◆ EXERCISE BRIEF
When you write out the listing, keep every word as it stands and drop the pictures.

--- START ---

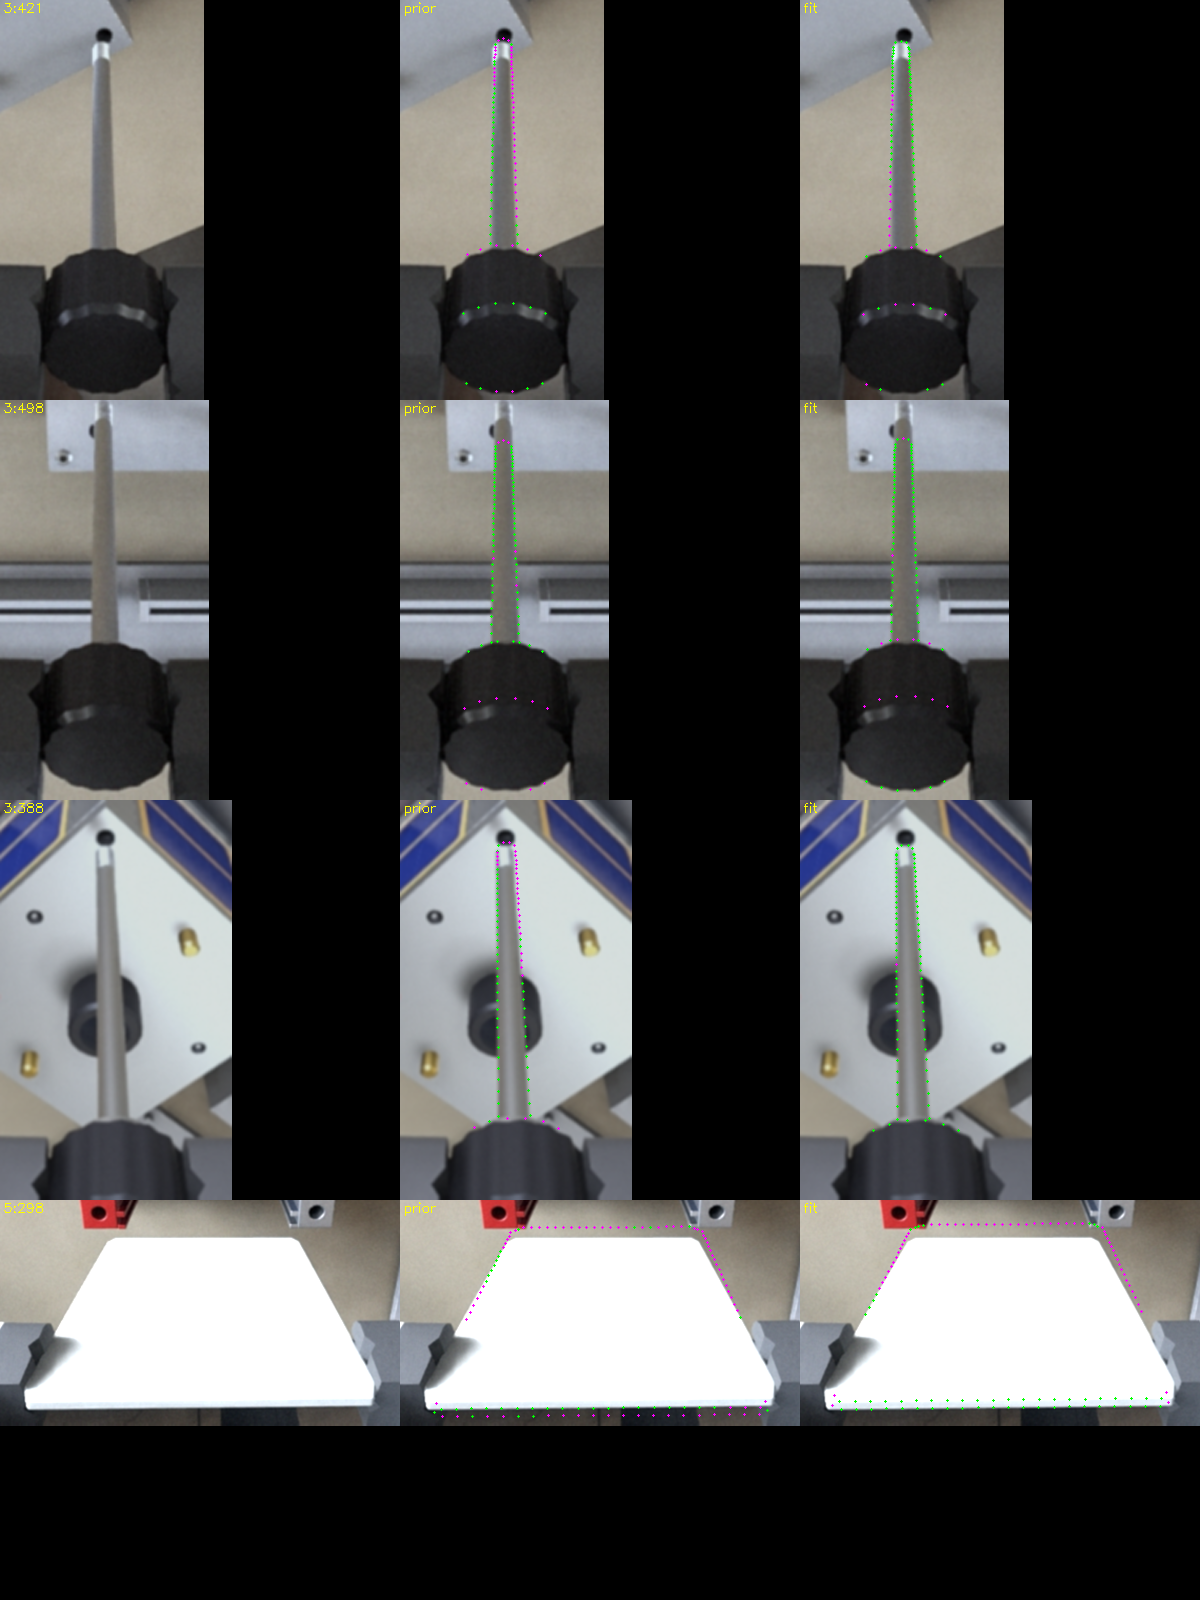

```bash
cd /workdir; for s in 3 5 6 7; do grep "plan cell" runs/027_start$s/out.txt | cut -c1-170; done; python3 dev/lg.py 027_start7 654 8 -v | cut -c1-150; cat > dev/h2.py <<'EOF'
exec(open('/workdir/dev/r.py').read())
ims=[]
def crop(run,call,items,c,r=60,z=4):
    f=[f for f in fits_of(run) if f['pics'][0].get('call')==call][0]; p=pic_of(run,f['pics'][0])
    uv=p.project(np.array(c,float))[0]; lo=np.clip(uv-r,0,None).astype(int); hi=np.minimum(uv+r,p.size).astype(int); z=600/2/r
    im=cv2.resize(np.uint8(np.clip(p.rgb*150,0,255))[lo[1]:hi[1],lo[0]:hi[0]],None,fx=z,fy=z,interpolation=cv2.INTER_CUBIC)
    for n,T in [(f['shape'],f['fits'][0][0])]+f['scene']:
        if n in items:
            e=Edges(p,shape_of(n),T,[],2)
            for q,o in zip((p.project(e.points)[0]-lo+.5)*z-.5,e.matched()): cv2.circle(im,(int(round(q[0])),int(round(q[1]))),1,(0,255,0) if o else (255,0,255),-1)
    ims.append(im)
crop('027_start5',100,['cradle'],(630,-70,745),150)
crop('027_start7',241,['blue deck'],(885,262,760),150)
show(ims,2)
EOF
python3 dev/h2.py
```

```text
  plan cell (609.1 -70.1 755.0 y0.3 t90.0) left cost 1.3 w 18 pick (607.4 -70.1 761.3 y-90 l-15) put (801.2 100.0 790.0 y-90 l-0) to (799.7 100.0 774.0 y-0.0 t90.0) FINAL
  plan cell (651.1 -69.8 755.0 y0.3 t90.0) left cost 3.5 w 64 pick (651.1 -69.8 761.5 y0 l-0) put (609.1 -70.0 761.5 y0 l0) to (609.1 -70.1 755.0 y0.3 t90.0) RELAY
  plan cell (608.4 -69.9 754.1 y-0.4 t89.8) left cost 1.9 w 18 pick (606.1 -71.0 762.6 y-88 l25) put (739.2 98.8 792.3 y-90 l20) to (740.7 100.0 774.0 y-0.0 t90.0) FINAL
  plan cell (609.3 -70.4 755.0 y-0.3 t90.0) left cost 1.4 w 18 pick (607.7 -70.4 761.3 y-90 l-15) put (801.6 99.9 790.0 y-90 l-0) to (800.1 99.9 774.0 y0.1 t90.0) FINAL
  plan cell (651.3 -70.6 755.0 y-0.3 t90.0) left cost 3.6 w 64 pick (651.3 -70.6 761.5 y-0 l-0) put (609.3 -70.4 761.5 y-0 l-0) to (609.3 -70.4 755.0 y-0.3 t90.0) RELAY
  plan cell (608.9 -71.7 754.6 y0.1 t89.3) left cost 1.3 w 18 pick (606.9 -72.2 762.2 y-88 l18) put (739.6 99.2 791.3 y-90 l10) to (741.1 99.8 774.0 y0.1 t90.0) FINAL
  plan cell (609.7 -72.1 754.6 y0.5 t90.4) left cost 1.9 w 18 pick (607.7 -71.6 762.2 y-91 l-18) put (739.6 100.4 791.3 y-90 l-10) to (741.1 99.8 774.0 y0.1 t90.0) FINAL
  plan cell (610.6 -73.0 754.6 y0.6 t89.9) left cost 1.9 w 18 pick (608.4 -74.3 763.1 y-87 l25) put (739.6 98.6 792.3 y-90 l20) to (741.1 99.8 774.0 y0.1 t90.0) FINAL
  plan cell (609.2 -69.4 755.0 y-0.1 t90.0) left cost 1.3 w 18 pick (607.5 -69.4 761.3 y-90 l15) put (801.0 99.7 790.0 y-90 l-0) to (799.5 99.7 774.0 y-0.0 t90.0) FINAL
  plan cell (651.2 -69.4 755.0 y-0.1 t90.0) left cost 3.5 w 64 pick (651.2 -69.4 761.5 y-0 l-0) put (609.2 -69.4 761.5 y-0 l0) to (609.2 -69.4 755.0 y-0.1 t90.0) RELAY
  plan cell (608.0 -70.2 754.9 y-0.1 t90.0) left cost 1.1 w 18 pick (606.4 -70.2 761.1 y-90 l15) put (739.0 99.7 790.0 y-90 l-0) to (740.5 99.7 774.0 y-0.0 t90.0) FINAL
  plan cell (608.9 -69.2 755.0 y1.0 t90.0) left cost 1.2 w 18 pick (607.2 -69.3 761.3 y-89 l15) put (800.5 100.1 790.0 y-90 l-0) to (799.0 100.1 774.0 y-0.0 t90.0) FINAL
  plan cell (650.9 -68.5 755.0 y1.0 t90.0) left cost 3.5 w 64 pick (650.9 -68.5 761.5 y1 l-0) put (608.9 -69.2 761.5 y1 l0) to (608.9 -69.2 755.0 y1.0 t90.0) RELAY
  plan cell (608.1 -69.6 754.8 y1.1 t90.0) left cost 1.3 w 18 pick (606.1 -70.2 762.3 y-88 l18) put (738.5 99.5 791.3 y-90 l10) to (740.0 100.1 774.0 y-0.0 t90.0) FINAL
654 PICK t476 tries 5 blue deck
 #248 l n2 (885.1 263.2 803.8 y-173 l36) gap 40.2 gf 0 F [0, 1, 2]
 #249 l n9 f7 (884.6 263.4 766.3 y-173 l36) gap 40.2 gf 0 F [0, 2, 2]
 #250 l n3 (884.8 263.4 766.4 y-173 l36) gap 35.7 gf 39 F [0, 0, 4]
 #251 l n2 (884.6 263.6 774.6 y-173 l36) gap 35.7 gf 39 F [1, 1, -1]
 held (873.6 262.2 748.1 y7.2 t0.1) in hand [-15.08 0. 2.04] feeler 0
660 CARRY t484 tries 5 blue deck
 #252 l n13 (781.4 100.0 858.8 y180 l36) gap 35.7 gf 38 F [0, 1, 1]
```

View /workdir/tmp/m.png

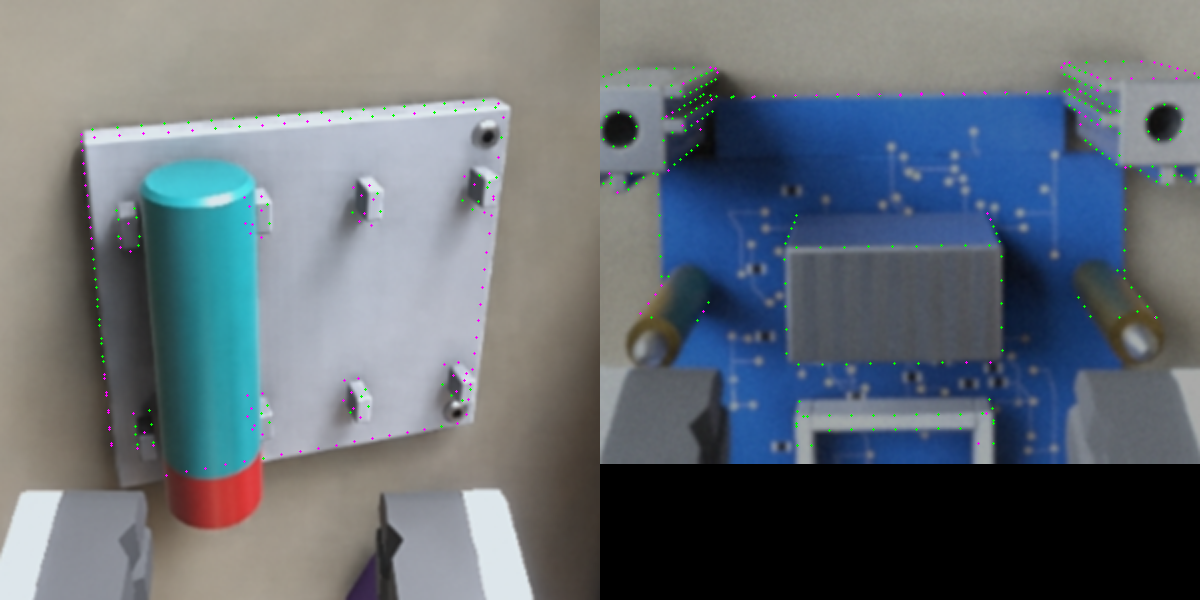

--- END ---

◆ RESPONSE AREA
```bash
cd /workdir; for s in 3 5 6 7; do grep "plan cell" runs/027_start$s/out.txt | cut -c1-170; done; python3 dev/lg.py 027_start7 654 8 -v | cut -c1-150; cat > dev/h2.py <<'EOF'
exec(open('/workdir/dev/r.py').read())
ims=[]
def crop(run,call,items,c,r=60,z=4):
    f=[f for f in fits_of(run) if f['pics'][0].get('call')==call][0]; p=pic_of(run,f['pics'][0])
    uv=p.project(np.array(c,float))[0]; lo=np.clip(uv-r,0,None).astype(int); hi=np.minimum(uv+r,p.size).astype(int); z=600/2/r
    im=cv2.resize(np.uint8(np.clip(p.rgb*150,0,255))[lo[1]:hi[1],lo[0]:hi[0]],None,fx=z,fy=z,interpolation=cv2.INTER_CUBIC)
    for n,T in [(f['shape'],f['fits'][0][0])]+f['scene']:
        if n in items:
            e=Edges(p,shape_of(n),T,[],2)
            for q,o in zip((p.project(e.points)[0]-lo+.5)*z-.5,e.matched()): cv2.circle(im,(int(round(q[0])),int(round(q[1]))),1,(0,255,0) if o else (255,0,255),-1)
    ims.append(im)
crop('027_start5',100,['cradle'],(630,-70,745),150)
crop('027_start7',241,['blue deck'],(885,262,760),150)
show(ims,2)
EOF
python3 dev/h2.py
```

```text
  plan cell (609.1 -70.1 755.0 y0.3 t90.0) left cost 1.3 w 18 pick (607.4 -70.1 761.3 y-90 l-15) put (801.2 100.0 790.0 y-90 l-0) to (799.7 100.0 774.0 y-0.0 t90.0) FINAL
  plan cell (651.1 -69.8 755.0 y0.3 t90.0) left cost 3.5 w 64 pick (651.1 -69.8 761.5 y0 l-0) put (609.1 -70.0 761.5 y0 l0) to (609.1 -70.1 755.0 y0.3 t90.0) RELAY
  plan cell (608.4 -69.9 754.1 y-0.4 t89.8) left cost 1.9 w 18 pick (606.1 -71.0 762.6 y-88 l25) put (739.2 98.8 792.3 y-90 l20) to (740.7 100.0 774.0 y-0.0 t90.0) FINAL
  plan cell (609.3 -70.4 755.0 y-0.3 t90.0) left cost 1.4 w 18 pick (607.7 -70.4 761.3 y-90 l-15) put (801.6 99.9 790.0 y-90 l-0) to (800.1 99.9 774.0 y0.1 t90.0) FINAL
  plan cell (651.3 -70.6 755.0 y-0.3 t90.0) left cost 3.6 w 64 pick (651.3 -70.6 761.5 y-0 l-0) put (609.3 -70.4 761.5 y-0 l-0) to (609.3 -70.4 755.0 y-0.3 t90.0) RELAY
  plan cell (608.9 -71.7 754.6 y0.1 t89.3) left cost 1.3 w 18 pick (606.9 -72.2 762.2 y-88 l18) put (739.6 99.2 791.3 y-90 l10) to (741.1 99.8 774.0 y0.1 t90.0) FINAL
  plan cell (609.7 -72.1 754.6 y0.5 t90.4) left cost 1.9 w 18 pick (607.7 -71.6 762.2 y-91 l-18) put (739.6 100.4 791.3 y-90 l-10) to (741.1 99.8 774.0 y0.1 t90.0) FINAL
  plan cell (610.6 -73.0 754.6 y0.6 t89.9) left cost 1.9 w 18 pick (608.4 -74.3 763.1 y-87 l25) put (739.6 98.6 792.3 y-90 l20) to (741.1 99.8 774.0 y0.1 t90.0) FINAL
  plan cell (609.2 -69.4 755.0 y-0.1 t90.0) left cost 1.3 w 18 pick (607.5 -69.4 761.3 y-90 l15) put (801.0 99.7 790.0 y-90 l-0) to (799.5 99.7 774.0 y-0.0 t90.0) FINAL
  plan cell (651.2 -69.4 755.0 y-0.1 t90.0) left cost 3.5 w 64 pick (651.2 -69.4 761.5 y-0 l-0) put (609.2 -69.4 761.5 y-0 l0) to (609.2 -69.4 755.0 y-0.1 t90.0) RELAY
  plan cell (608.0 -70.2 754.9 y-0.1 t90.0) left cost 1.1 w 18 pick (606.4 -70.2 761.1 y-90 l15) put (739.0 99.7 790.0 y-90 l-0) to (740.5 99.7 774.0 y-0.0 t90.0) FINAL
  plan cell (608.9 -69.2 755.0 y1.0 t90.0) left cost 1.2 w 18 pick (607.2 -69.3 761.3 y-89 l15) put (800.5 100.1 790.0 y-90 l-0) to (799.0 100.1 774.0 y-0.0 t90.0) FINAL
  plan cell (650.9 -68.5 755.0 y1.0 t90.0) left cost 3.5 w 64 pick (650.9 -68.5 761.5 y1 l-0) put (608.9 -69.2 761.5 y1 l0) to (608.9 -69.2 755.0 y1.0 t90.0) RELAY
  plan cell (608.1 -69.6 754.8 y1.1 t90.0) left cost 1.3 w 18 pick (606.1 -70.2 762.3 y-88 l18) put (738.5 99.5 791.3 y-90 l10) to (740.0 100.1 774.0 y-0.0 t90.0) FINAL
654 PICK t476 tries 5 blue deck
 #248 l n2 (885.1 263.2 803.8 y-173 l36) gap 40.2 gf 0 F [0, 1, 2]
 #249 l n9 f7 (884.6 263.4 766.3 y-173 l36) gap 40.2 gf 0 F [0, 2, 2]
 #250 l n3 (884.8 263.4 766.4 y-173 l36) gap 35.7 gf 39 F [0, 0, 4]
 #251 l n2 (884.6 263.6 774.6 y-173 l36) gap 35.7 gf 39 F [1, 1, -1]
 held (873.6 262.2 748.1 y7.2 t0.1) in hand [-15.08 0. 2.04] feeler 0
660 CARRY t484 tries 5 blue deck
 #252 l n13 (781.4 100.0 858.8 y180 l36) gap 35.7 gf 38 F [0, 1, 1]
```

View /workdir/tmp/m.png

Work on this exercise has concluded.